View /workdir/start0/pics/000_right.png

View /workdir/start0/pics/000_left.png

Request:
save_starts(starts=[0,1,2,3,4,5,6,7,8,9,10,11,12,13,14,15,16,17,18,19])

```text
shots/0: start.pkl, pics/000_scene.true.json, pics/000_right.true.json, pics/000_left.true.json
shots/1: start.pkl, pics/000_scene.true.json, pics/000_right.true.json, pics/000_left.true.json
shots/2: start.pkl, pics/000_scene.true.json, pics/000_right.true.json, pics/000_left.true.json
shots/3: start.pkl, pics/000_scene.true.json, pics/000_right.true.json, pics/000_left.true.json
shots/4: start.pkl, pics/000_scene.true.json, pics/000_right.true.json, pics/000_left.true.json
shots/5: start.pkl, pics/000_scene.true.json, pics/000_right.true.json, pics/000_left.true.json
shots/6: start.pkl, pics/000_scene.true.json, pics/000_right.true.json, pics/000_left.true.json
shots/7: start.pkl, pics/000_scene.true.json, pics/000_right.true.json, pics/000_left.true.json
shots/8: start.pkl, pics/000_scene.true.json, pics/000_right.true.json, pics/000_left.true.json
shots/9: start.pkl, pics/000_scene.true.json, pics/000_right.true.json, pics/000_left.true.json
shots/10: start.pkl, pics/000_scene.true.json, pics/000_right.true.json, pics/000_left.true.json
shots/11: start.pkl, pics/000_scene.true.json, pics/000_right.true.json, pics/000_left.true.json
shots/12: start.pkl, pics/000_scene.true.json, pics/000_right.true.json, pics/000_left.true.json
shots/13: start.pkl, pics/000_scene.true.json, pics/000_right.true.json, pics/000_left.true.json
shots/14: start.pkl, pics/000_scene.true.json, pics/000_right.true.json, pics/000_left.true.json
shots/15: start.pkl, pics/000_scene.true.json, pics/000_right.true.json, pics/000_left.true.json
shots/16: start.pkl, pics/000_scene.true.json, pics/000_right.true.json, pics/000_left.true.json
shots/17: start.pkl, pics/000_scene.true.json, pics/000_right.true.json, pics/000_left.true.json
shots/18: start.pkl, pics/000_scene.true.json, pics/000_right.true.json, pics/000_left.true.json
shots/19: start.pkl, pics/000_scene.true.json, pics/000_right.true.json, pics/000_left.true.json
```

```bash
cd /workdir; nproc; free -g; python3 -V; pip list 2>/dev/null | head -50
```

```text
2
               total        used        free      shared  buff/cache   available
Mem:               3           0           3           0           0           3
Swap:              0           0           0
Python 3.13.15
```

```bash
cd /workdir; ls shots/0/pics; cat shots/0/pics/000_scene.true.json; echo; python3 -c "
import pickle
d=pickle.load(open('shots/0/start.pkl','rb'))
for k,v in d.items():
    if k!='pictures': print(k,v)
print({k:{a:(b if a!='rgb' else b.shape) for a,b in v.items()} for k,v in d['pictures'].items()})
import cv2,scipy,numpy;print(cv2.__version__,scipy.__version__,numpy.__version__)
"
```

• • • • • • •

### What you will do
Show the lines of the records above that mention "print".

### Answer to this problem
    if k!='pictures': print(k,v)
print({k:{a:(b if a!='rgb' else b.shape) for a,b in v.items()} for k,v in d['pictures'].items()})
import cv2,scipy,numpy;print(cv2.__version__,scipy.__version__,numpy.__version__)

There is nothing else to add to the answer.